Her provocations are 100% relevant to her claims that SGF was negligent and didn’t do enough to protect her from an unsafe situation involving a volatile person.
As for you knowing MB shot Lollypop… I guess you really DO have ESPN as well. Or… it is actually more accurate to say that it is your strong opinion that MB shot Lollypop.
I don’t know what MB’s lawyers and doctors have informed him of. I don’t think you know either. I think most of that communication is privileged or private.
Something that stands out to me is that the author refers to his ‘client’ on a first name basis, not “the Plaintiff” or “Ms. Kanarek” while referring to MB “Barisone” or “defendant Barisone.”
Derringer tended to use “Ms. Kanarek” so its a bit odd that this author uses “Lauren” it seems to indicate strong familiarity. Maybe even familial.
The arguments, heard in state Superior Court in Morristown on Wednesday, astounded Judge Stephen Taylor, who stated that defense attorneys had no objection when Barisone’s psychiatric information was “broadcast to the entire United States and who knows where else, internationally.”
“There was no objection to his detailed psychiatric history, child abuse issues, depression, being broadcast live,” Taylor said in his denial, “so I am a little taken aback by your concern now.”
Uh, that was his choice to share those details.
If his choice now is to protect his HIPAA right, then that’s that.
If this judge chooses to disrespect the right of a citizen in this way… Hmmm … Not attractive.
After sending that citizen to Greystone punitively?
Ouch. Is this judge elected?
As has been explained repeatedly by the knowledgable amongst us, you cannot limit discovery in order to stave off a defense. That is not how this works. The fact that you think this is not just acceptable, but an “obvious move” explains a lot.
Look, the plaintiff is in a bad spot, legal support for her position is obviously nil, since there isn’t a scrap of case law cited supporting her position. In this situation you do what you can. Even if it makes you look a bit thick. That’s why you make the big bucks…
Totally. I get why the lawyer is making the Hail Mary. I don’t get why a certain poster’s reaction doesn’t recognize it as such. If I was in her position, I would also hope my lawyer was making every effort - Hail Mary or not - to support my case. But as you said, it does make him look a bit thick! Lol.

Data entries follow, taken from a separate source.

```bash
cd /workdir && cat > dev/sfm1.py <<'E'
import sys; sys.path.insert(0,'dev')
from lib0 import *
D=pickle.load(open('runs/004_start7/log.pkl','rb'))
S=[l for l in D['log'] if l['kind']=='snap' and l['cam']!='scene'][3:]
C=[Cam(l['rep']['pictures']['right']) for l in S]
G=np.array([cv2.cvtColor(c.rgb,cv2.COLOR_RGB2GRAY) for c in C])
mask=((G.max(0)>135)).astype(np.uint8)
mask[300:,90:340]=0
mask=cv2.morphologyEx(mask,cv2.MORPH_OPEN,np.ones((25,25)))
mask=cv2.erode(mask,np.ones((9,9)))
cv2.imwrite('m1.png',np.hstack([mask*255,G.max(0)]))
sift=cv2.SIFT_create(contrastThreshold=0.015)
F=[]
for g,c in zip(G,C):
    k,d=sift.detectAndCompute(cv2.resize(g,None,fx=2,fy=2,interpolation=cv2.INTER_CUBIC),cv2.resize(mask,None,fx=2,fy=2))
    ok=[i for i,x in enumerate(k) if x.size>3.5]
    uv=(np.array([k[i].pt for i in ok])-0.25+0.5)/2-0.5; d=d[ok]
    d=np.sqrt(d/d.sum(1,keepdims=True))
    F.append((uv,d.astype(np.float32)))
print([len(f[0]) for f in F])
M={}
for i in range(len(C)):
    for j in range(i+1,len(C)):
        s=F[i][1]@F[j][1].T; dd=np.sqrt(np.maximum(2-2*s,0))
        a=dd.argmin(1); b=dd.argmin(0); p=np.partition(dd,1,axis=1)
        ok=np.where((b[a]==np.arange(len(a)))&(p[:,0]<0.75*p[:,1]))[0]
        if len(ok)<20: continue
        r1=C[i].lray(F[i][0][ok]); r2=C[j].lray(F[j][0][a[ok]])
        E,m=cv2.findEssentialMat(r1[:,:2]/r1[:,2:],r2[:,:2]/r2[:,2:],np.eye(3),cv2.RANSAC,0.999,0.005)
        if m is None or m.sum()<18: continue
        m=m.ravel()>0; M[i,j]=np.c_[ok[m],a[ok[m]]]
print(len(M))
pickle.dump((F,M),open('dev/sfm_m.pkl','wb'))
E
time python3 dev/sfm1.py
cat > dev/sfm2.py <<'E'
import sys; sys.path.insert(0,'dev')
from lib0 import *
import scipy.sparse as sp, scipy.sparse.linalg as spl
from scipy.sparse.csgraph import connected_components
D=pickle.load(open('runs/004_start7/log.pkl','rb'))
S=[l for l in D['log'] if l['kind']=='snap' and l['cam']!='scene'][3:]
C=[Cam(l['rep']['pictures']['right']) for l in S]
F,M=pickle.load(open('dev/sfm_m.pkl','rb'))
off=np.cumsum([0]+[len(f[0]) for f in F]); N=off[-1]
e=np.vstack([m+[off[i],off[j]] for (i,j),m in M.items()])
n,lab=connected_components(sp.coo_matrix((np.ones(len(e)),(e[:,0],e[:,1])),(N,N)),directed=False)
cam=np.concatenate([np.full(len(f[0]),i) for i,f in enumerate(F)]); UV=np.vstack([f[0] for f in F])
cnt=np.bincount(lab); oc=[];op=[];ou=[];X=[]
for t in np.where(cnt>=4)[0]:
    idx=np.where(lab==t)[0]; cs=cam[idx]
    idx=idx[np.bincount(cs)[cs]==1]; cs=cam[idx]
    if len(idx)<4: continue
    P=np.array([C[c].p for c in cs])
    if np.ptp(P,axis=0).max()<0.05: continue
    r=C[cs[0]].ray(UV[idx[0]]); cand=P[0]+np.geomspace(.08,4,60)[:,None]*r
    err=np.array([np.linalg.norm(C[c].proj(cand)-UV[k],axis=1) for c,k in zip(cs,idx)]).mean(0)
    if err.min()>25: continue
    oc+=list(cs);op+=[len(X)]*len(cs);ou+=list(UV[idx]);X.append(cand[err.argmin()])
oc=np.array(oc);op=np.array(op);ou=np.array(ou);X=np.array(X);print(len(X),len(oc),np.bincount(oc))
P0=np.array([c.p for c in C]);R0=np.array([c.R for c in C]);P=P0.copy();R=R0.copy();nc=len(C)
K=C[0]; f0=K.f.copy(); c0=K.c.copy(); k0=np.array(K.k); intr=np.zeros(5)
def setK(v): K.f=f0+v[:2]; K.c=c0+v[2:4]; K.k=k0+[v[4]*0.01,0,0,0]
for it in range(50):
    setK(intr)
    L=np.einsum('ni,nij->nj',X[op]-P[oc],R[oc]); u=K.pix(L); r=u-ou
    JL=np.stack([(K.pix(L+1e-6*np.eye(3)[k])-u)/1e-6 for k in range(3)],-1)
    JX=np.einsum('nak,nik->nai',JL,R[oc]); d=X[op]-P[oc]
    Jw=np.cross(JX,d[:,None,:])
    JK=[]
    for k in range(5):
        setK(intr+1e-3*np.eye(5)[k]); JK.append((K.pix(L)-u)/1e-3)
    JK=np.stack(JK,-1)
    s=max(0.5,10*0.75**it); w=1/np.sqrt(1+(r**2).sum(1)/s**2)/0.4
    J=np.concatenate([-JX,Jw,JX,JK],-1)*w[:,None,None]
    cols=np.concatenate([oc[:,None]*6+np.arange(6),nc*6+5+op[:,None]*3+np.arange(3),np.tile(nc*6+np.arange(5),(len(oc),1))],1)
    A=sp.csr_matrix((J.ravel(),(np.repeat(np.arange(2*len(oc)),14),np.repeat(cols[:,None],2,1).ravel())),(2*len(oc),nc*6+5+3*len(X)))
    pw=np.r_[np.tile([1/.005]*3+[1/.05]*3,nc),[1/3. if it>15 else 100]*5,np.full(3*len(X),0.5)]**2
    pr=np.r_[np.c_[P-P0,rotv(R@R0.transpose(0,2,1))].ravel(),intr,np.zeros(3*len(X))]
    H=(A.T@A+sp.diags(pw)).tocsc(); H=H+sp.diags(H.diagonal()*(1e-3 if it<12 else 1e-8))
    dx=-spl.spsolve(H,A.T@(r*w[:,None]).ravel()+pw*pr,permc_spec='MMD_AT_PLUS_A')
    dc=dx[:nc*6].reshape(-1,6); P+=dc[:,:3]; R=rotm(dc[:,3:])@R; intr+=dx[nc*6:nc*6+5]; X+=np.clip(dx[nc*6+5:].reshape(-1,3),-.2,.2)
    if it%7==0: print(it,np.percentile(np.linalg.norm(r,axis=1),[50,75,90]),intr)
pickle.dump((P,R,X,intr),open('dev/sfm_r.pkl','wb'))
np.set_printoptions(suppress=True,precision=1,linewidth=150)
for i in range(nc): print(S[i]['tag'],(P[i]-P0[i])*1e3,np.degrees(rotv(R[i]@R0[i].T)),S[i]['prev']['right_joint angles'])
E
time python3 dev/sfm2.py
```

Thanks, as always, for your input here! Sometimes these filings (by Deininger, Silver et al… not GAS!) make me want to go to law school. I appreciate the clarity and context you give to things!
I sort of feel sorry for GAS. The K’s are clearly aware of the public perception of Lauren’s actions, so they’re desperate to keep the jury from hearing any of it. I imagine JK is bullying him relentlessly to make some argument, any argument, make something up if you have to, to keep Lauren’s provocation off the table. I’m inclined to give GAS the benefit of the doubt that he knows there is no valid legal argument to do so. He’s running into a buzzsaw between having a bad client(s), a bad case, and going up against brilliant lawyers.
This is sort of a slippery slope and sort of underlines the fact that people take issue with being held accountable for their actions…but why is it on the landlord to remove you, warn you, or otherwise prevent you from being in danger? I get that they have a duty to (and I don’t know how NJ law reads here) provide safe housing, but to what extent?
I feel as though so many people would be bringing their LL’s to court right and left for every little thing. How deep should a LL/property owner be in your personal life and affairs?
Now, in this case I think it gets a bit weird because Barisone was a part of the SGF LLC, IIRC, so there is that. However, the question still remains, how much (legally and just has a point of conversation) should be on the other parties? How much is on you to remove yourself from danger? How much is on you to own your life, circumstances, and actions?
Agreed. Clearly they realize at this point that if the extent of her “provocation” is discoverable, it is going to sink the ship. I am not certain, though, that it even has to do much at this point with public perception (read: potential jury member perception) as it does with the fact that there is A CRAP TON they know was excluded from the criminal trial, and they fear that if it’s open season in deposition they won’t have a chance in double hockey sticks of prevailing.
I am sure Deininger, Silver et al have plenty of damning evidence to question her about… and even to present to a jury as is. But certainly if she has to answer to their questions, there is likely much more. Once that door is open, it likely won’t be pretty. What more will come out?? Didn’t one of them allude today to 50 exhibits as yet unexplored through questioning? Imagine what those questions might lead to.
That’s why I think the Hail Marys are being flung and the hive was stirred in recent days.
I’ve only been through discovery once as a low-level employee, and it was stressful. But panic at this early stage by the plaintiff means a whole lot more in my mind than perception. She has a lot to hide.
ETA: I don’t feel sorry for GAS. I am sure he makes a handsome living. The next weeks, months (years?) may not be fun… but I am sure he reaps plenty of rewards for his troubles. [Edit: living, not loving. Thumbs!!! Siri!!!]